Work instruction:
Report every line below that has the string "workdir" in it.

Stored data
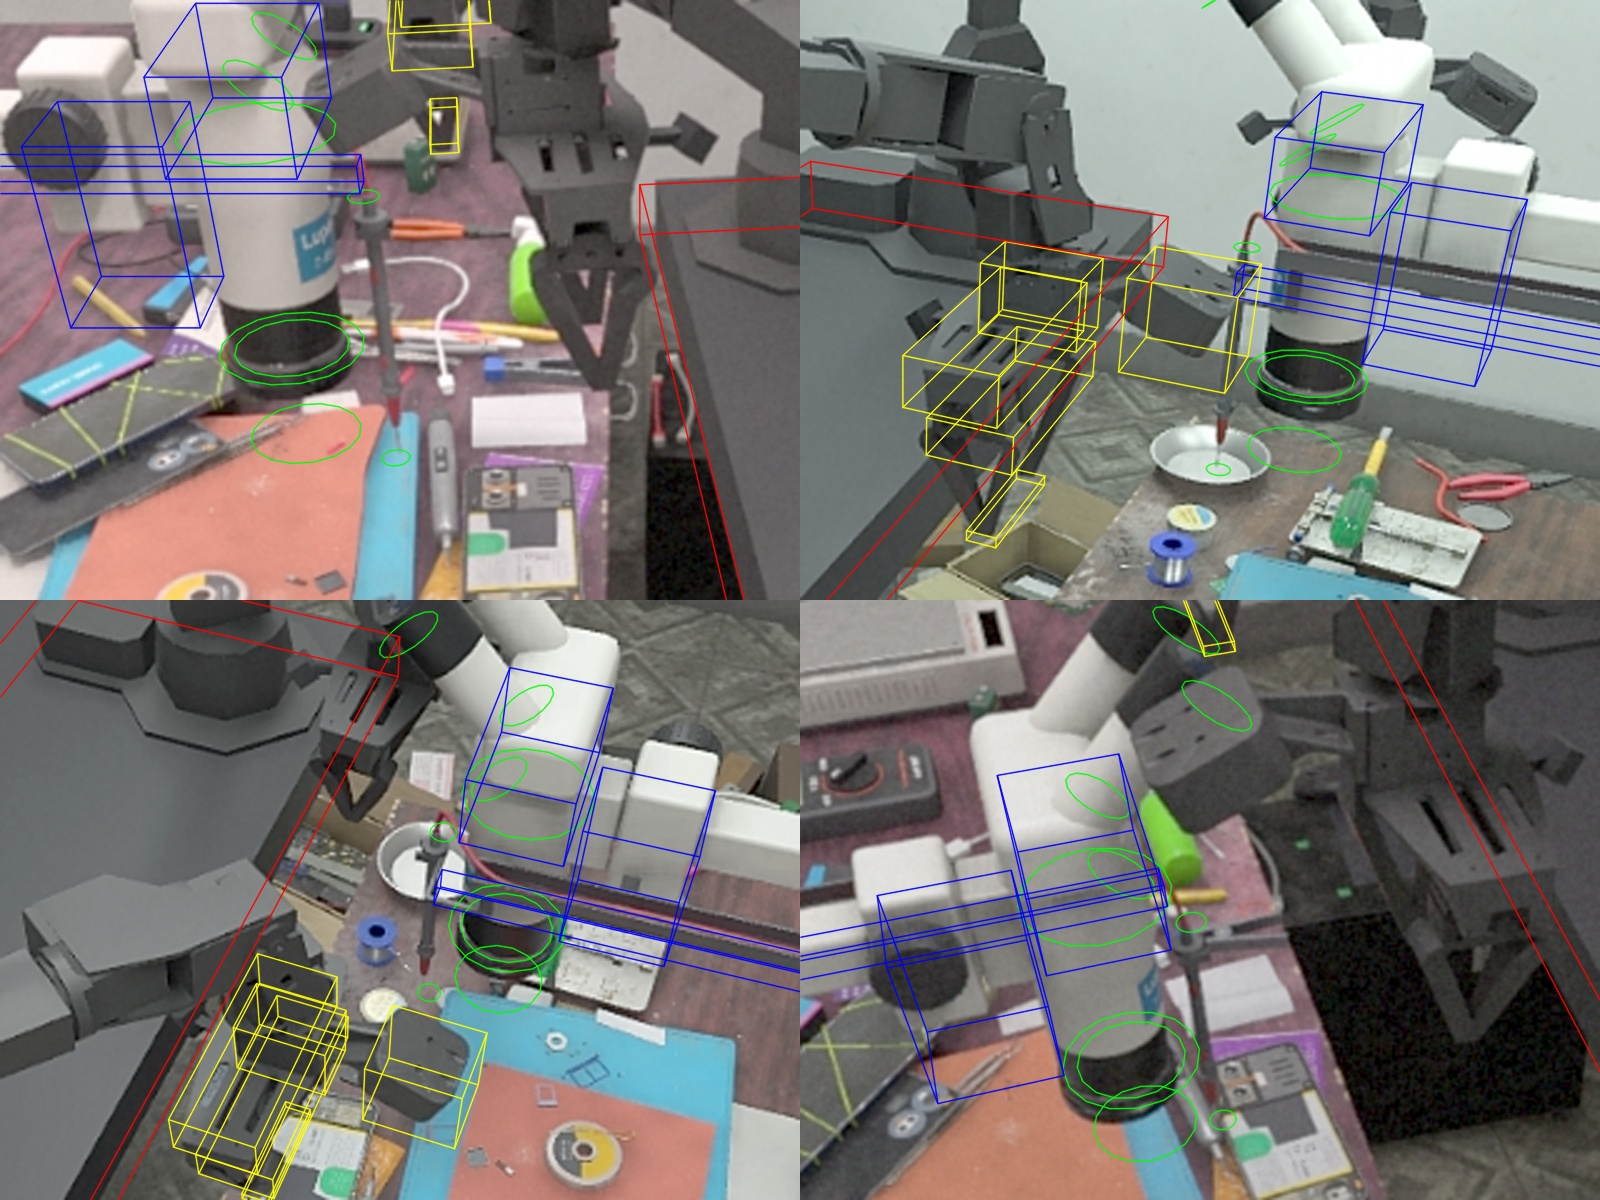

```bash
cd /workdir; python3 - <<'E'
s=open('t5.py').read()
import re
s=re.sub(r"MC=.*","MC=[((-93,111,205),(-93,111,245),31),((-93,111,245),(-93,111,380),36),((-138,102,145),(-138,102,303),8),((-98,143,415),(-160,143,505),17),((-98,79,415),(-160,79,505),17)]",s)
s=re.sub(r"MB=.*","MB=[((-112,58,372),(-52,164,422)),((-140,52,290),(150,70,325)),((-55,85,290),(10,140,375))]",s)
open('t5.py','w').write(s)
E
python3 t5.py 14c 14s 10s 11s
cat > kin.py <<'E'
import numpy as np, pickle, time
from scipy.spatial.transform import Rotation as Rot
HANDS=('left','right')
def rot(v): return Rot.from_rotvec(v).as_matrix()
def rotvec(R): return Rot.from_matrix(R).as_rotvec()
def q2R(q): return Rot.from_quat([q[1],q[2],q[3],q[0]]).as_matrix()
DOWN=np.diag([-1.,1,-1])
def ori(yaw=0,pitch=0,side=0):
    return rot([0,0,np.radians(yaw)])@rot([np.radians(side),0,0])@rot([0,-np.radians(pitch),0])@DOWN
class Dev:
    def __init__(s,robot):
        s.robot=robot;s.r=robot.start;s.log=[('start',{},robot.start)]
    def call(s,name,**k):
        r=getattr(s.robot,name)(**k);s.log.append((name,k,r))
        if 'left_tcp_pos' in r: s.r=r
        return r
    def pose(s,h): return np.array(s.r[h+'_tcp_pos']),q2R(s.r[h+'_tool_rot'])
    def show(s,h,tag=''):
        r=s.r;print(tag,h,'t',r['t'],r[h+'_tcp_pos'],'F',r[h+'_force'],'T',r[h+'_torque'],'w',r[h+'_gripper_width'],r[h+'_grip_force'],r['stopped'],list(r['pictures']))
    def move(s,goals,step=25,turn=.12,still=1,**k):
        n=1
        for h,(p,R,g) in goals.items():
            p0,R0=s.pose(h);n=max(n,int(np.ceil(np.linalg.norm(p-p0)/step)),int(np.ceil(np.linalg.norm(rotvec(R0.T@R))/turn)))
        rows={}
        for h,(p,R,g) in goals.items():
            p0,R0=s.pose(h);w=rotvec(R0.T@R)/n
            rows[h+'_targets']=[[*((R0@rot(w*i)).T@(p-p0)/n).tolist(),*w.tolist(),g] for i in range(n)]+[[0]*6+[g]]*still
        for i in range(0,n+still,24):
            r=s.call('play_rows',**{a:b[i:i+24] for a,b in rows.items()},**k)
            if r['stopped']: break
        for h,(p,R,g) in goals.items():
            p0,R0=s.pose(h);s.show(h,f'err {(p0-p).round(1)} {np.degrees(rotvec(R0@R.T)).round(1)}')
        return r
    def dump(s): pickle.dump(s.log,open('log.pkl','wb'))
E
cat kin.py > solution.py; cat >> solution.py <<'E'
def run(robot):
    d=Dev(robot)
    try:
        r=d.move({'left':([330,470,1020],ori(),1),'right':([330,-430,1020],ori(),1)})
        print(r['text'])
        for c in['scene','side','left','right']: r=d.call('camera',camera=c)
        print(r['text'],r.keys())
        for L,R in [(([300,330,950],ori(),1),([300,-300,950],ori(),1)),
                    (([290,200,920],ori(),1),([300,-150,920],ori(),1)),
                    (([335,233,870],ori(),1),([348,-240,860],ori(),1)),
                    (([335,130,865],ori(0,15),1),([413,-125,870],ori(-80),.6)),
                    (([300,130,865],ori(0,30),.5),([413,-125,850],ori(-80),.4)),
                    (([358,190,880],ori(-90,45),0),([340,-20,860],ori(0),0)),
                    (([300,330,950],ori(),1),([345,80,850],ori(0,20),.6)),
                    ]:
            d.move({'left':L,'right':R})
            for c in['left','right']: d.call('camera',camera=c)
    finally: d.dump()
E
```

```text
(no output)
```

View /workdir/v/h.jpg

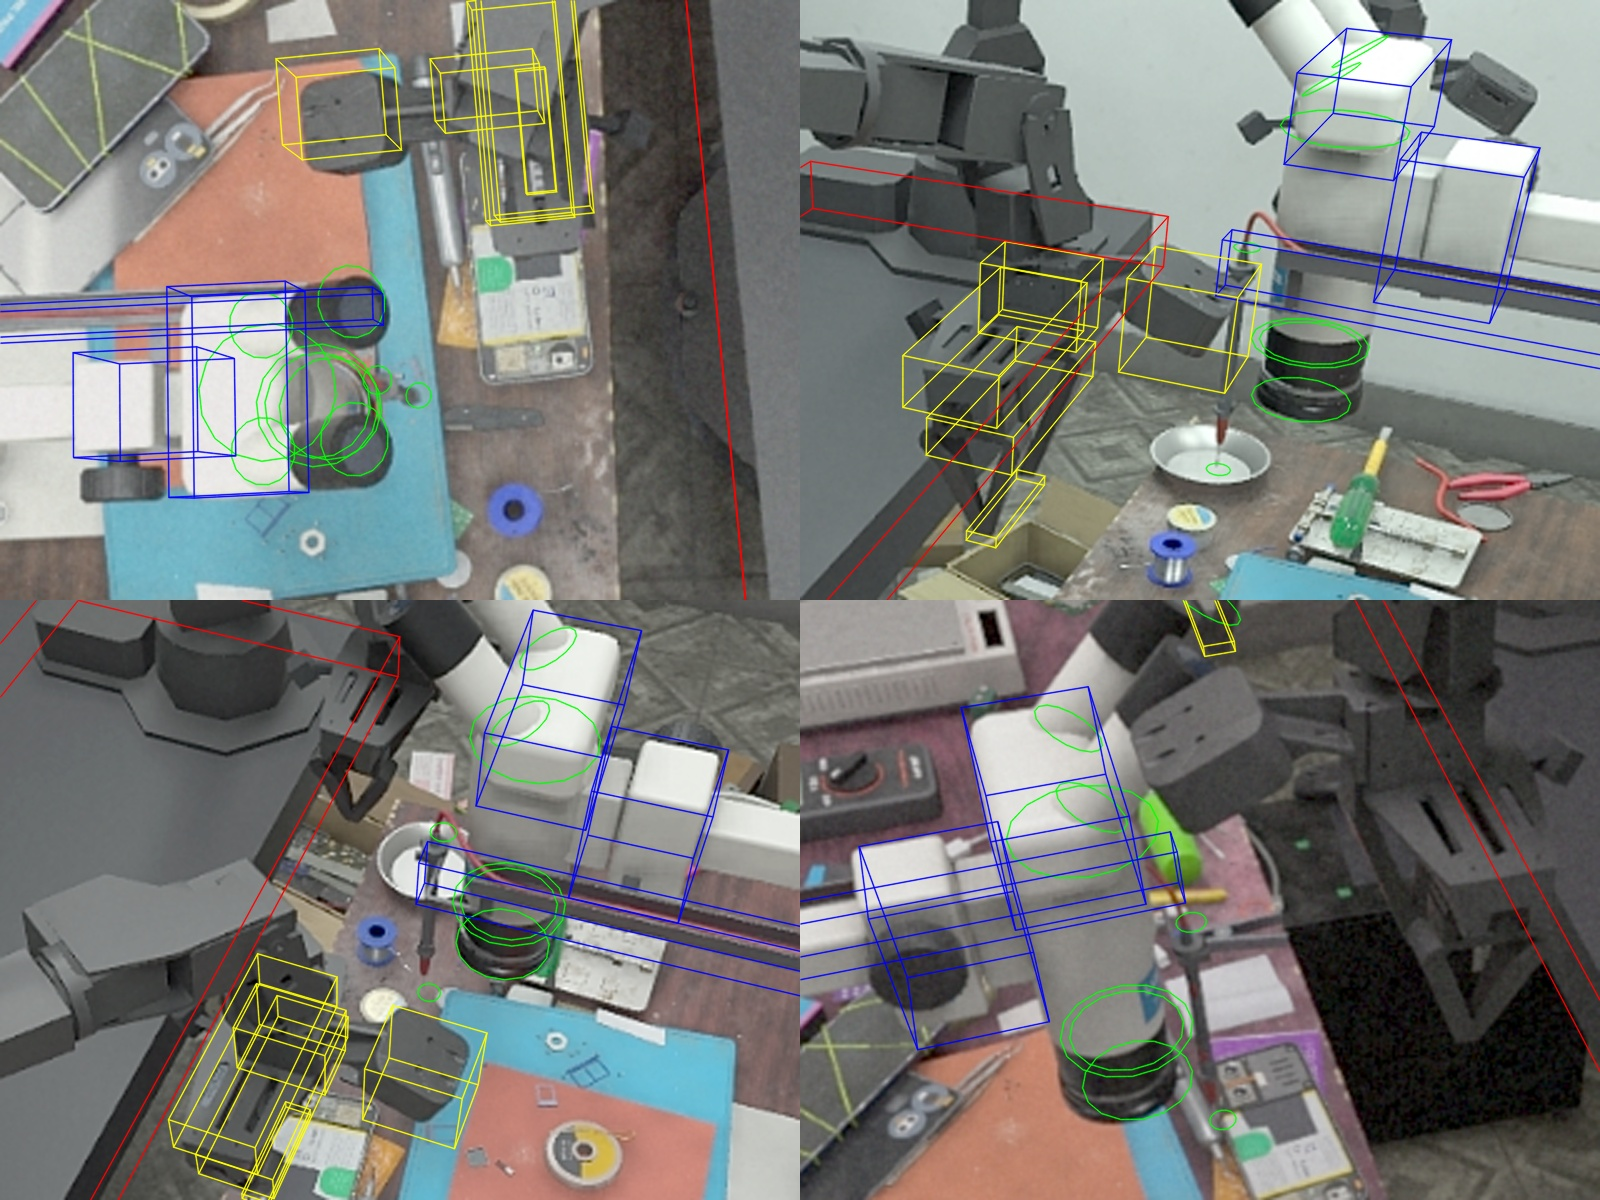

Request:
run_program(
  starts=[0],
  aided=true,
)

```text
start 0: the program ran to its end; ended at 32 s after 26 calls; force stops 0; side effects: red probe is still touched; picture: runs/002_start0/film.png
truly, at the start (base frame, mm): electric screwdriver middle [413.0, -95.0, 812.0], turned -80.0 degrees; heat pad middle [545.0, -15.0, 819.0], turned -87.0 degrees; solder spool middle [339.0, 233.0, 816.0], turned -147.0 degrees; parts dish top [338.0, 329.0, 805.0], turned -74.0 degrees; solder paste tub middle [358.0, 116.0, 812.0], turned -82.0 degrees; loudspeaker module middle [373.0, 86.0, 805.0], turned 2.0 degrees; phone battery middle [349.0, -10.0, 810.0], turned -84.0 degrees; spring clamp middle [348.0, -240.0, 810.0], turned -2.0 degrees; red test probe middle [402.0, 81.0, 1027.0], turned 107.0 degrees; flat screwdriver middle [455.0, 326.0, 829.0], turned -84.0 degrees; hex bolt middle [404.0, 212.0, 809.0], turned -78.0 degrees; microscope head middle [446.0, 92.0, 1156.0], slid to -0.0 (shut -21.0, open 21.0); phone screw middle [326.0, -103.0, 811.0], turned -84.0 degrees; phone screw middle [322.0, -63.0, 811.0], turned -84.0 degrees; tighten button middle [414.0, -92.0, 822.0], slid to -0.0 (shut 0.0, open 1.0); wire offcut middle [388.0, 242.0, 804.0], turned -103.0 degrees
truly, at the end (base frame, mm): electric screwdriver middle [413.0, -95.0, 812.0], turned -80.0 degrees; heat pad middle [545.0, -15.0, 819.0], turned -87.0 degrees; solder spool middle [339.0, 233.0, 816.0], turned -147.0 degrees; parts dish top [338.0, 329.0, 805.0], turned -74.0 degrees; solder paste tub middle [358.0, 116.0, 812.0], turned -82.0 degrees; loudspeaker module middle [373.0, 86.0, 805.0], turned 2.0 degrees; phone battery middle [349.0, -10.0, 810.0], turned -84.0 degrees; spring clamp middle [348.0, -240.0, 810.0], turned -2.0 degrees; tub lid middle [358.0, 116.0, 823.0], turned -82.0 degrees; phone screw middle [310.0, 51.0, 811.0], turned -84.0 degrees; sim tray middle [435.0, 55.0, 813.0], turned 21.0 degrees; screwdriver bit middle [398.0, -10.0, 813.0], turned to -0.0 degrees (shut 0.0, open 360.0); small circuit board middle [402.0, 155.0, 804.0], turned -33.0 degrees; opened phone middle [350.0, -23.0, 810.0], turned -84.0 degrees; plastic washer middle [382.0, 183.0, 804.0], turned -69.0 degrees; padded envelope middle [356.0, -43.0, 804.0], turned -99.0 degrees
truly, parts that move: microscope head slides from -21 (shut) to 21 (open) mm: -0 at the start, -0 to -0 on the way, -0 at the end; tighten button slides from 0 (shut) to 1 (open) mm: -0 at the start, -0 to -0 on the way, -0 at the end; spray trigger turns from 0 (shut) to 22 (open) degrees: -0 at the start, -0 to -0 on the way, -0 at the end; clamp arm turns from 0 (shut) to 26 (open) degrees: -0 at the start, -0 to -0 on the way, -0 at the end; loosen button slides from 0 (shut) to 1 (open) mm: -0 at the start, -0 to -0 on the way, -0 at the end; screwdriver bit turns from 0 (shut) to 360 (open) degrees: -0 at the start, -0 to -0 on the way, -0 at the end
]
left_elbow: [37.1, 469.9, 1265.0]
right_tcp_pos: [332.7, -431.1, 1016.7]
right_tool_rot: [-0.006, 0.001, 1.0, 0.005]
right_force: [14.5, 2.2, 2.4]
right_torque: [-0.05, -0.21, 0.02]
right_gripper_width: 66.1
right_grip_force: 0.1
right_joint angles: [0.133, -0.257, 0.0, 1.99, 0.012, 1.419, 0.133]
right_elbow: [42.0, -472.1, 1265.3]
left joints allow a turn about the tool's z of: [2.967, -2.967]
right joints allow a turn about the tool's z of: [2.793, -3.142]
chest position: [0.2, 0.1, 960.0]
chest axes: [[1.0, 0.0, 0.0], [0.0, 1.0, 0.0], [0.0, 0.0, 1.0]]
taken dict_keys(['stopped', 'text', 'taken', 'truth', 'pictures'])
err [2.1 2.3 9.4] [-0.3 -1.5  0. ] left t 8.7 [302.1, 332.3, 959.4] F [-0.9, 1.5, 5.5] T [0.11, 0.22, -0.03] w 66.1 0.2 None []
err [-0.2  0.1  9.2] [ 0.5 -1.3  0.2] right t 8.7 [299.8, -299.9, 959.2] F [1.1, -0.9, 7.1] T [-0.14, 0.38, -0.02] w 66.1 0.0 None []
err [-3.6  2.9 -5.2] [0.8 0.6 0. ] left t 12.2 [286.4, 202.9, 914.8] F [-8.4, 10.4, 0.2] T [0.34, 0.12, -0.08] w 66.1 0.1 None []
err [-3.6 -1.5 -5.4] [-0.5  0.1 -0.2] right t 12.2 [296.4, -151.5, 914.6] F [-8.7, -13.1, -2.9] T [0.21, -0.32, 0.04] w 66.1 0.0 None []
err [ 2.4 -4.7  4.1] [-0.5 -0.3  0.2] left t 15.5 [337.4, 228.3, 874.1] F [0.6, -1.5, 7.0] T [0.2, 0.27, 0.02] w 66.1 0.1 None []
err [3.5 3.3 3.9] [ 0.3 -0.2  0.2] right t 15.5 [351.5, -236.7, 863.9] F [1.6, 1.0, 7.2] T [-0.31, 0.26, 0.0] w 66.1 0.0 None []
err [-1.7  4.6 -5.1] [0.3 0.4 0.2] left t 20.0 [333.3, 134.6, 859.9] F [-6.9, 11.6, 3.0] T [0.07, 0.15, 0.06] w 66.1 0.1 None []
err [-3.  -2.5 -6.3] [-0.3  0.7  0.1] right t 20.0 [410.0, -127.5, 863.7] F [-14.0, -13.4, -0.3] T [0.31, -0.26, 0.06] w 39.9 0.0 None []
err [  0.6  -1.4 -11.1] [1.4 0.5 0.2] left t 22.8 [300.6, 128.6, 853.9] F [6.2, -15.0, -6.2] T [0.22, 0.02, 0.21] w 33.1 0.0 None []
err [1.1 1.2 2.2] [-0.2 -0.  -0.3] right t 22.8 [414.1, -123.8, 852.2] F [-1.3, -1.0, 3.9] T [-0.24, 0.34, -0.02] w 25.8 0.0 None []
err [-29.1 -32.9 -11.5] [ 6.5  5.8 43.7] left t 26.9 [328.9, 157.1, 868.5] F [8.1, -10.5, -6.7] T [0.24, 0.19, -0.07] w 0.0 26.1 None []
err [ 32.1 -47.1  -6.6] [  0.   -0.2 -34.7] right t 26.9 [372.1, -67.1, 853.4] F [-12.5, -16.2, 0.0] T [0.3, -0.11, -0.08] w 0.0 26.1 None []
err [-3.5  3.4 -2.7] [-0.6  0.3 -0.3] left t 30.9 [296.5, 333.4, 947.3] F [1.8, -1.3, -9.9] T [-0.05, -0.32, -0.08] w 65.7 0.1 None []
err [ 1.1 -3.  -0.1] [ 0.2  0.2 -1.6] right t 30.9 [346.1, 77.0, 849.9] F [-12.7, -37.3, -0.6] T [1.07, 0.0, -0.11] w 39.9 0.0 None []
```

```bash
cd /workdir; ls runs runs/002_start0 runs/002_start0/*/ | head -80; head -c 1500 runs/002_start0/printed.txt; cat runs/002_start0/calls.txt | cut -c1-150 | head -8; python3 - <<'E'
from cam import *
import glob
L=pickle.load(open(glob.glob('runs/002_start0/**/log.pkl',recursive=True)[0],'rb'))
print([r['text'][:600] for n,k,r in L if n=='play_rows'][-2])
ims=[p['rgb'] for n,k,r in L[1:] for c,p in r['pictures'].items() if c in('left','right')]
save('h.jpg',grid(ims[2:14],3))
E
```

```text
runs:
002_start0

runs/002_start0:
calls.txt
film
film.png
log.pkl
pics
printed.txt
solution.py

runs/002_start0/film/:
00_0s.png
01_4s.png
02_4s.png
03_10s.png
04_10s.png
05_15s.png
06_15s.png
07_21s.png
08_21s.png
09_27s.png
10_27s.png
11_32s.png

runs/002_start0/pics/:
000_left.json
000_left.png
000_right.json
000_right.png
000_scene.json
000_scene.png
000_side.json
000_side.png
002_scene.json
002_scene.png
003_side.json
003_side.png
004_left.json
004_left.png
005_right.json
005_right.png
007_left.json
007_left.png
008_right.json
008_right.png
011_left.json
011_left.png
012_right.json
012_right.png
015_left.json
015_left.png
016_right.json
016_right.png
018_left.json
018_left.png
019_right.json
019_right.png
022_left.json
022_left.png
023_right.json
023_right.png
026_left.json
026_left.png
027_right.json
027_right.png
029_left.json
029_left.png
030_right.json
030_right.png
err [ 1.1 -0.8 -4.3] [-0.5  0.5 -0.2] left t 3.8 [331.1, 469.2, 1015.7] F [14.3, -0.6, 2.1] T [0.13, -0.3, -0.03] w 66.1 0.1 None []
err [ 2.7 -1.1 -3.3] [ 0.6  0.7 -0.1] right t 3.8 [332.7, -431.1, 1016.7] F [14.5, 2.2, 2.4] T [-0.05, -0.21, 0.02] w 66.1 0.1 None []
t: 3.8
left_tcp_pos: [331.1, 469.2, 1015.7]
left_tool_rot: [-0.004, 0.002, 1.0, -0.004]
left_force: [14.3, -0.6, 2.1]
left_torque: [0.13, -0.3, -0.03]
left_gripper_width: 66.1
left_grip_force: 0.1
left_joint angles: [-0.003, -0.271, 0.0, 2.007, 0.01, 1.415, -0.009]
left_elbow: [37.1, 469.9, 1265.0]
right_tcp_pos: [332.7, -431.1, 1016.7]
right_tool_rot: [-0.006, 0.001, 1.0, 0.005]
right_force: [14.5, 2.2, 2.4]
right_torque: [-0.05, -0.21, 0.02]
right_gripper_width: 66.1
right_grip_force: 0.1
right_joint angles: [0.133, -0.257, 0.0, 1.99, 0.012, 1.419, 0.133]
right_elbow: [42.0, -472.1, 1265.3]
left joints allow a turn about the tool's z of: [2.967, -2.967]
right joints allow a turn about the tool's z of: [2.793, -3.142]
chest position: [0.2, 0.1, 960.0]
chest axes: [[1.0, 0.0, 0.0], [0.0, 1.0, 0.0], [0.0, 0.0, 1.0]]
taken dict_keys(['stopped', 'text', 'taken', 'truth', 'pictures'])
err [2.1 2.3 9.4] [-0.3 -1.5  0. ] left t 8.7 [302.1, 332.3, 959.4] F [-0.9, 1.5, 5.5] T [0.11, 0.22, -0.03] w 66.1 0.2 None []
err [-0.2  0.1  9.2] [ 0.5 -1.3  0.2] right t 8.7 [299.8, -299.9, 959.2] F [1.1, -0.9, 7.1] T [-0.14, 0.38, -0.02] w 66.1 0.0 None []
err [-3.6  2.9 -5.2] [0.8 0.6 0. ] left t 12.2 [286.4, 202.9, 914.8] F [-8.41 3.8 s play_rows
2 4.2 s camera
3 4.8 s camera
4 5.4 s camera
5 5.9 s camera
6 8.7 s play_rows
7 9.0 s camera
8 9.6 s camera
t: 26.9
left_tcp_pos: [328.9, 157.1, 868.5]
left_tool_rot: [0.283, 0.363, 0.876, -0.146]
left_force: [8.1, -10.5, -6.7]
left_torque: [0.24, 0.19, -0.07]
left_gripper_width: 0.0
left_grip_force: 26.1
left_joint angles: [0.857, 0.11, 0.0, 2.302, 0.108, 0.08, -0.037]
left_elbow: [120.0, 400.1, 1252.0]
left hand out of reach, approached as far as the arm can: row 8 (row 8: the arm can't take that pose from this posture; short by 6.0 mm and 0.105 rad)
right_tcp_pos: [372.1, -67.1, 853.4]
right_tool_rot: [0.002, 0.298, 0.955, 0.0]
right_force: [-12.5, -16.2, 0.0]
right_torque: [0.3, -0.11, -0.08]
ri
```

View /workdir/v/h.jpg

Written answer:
cd /workdir; python3 - <<'E'
View /workdir/v/h.jpg
cd /workdir; ls runs runs/002_start0 runs/002_start0/*/ | head -80; head -c 1500 runs/002_start0/printed.txt; cat runs/002_start0/calls.txt | cut -c1-150 | head -8; python3 - <<'E'
View /workdir/v/h.jpg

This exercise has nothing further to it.